What are our options if we are off the main sewerage system?
With all these options we must bear in mind that the regulations in Spain are increasingly strict and the authorities may want to have a great deal of detail about the drainage arrangements. In all cases the appropriate solution will be limited by the characteristics of your site and the local climate.
The common answer for remote properties has been a septic tank with a soakaway. But it’s widely acknowledged, especially by those living downstream of such installations, that they don’t work. Percolation alone on anything but the most suitable of soil and subsoil conditions is doomed to failure and localized contamination.
On Site Biological Sewage Treatment system
A newer solution is an on-site sewage treatment system. These work on the same principles as the municipal version but on a domestic scale. They are designed to exploit natural biological processes in a confined space ie natural organisms to do the work of breaking down the sewage into water and solids. This simple process stops the waste from becoming anaerobic which would suffocate microbial action that helps break the solid matter into harmless water and sediment.
The drawback is that they need power to run air pumps to oxygenate the waste water within a plastic or concrete tank. Without the natural microbial activity the faeces would become a putrid sticky and toxic mess.
While the treatment afforded to the waste water by these package systems is quite acceptable, if sustainability is your aim, both the long term energy consumption of the pumps, and the high embedded energy of such systems, are a downside especially in times of power shortages or pump failures.

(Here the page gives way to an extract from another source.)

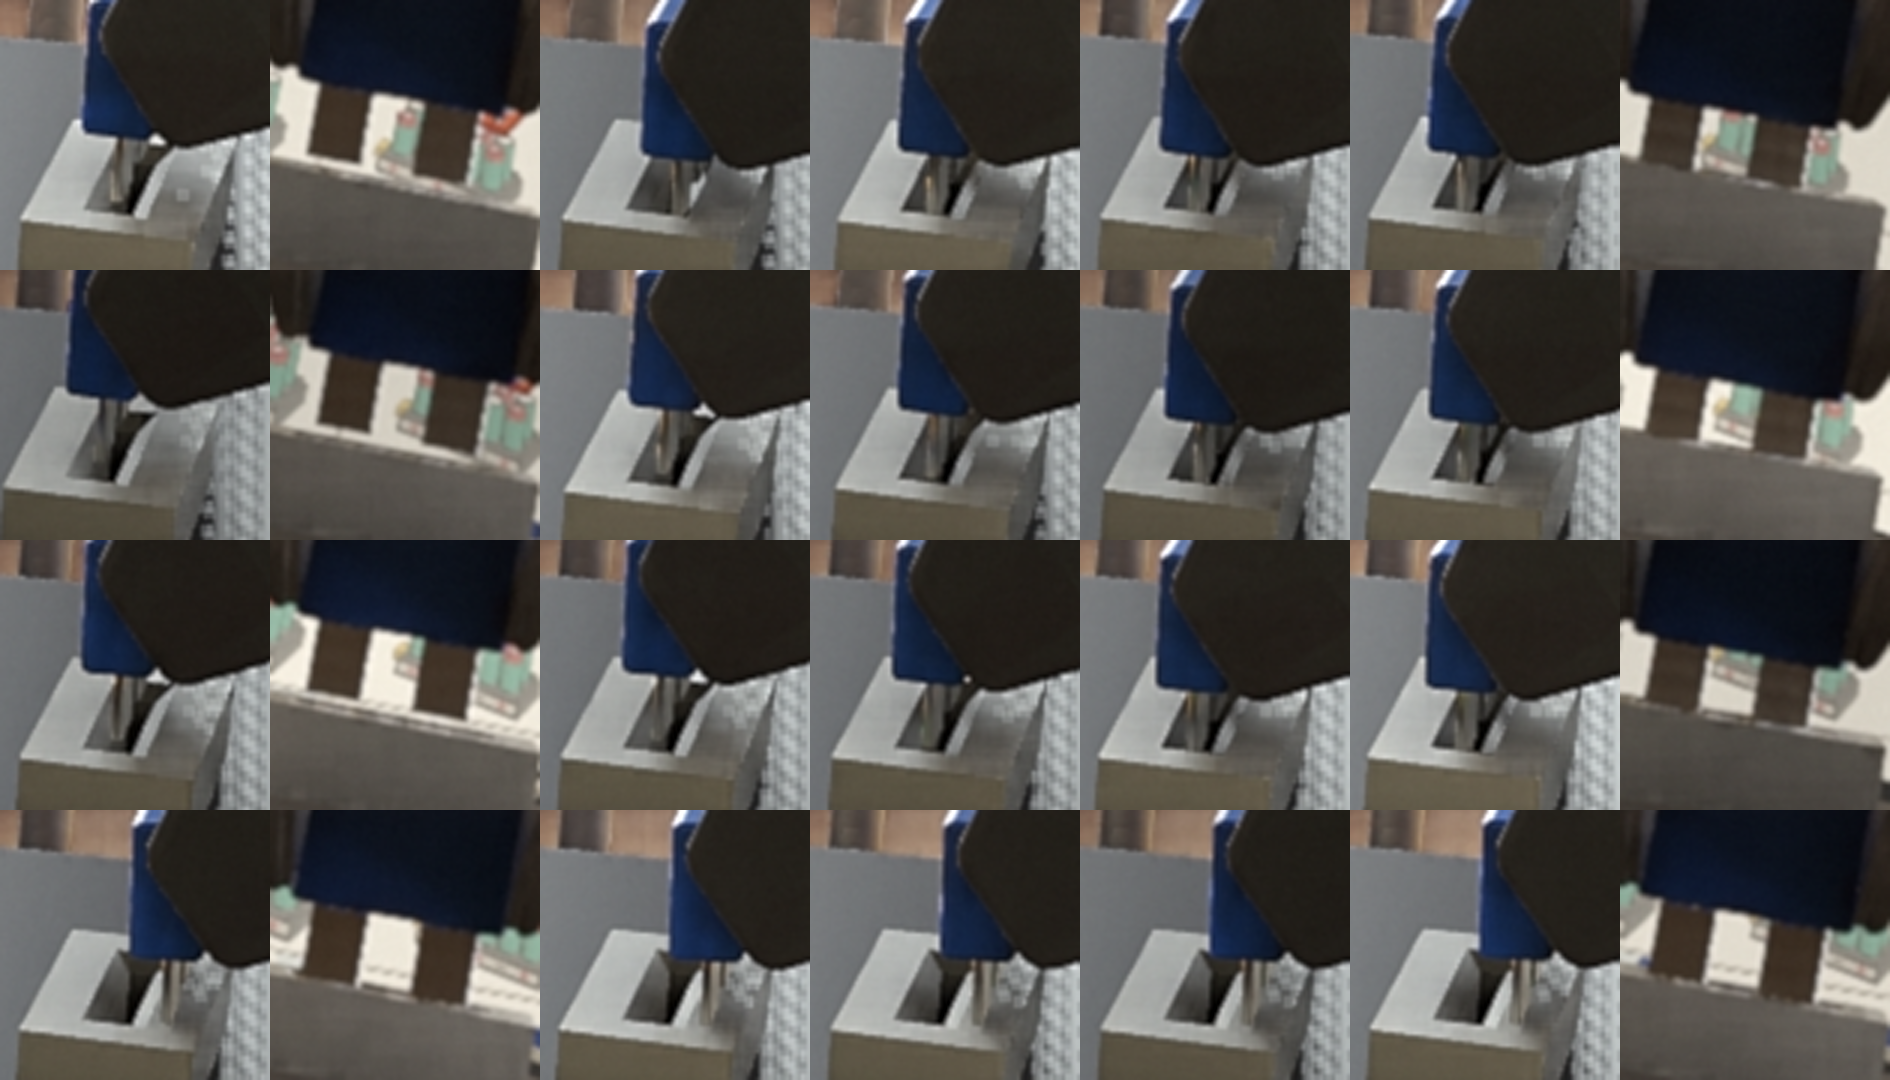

If you want to avoid the use of electric pumps consider installing a constructed wetland or a reed bed system.
Reed Bed Systems
Such systems use living plants and microbes to perform the same function that pumps and forced air do in a sewage treatment plant but without the need for any power supply. Nature provides this with sunshine that makes the plants grow. The plants use the nutrients from the sludge and the water. They are also very useful for wildlife and can attract a host of wetland flora and fauna.
They do require both careful design and attentive on-going management and will only be suitable in circumstances that allow the reed bed to stay wet even in the summer but they can be designed in conjunction with grey water systems to take advantage of outflow from kitchen and bathroom. This means you would need to be careful in your choice of cleaning products.
The most common uses of horizontal flow reed bed systems are in a secondary treatment function, to augment primary treatment of sewage provided via a septic tank and as tertiary treatment subsequent to a package sewage treatment plant.
Vertical reed bed systems can be more effective in reducing contaminant levels and eliminating smells than horizontal flow reed beds. By their design they occupy a smaller space and can cope with much stronger effluents. Single stage vertical reed bed when properly designed can be used for the full treatment of domestic sewage black and grey water.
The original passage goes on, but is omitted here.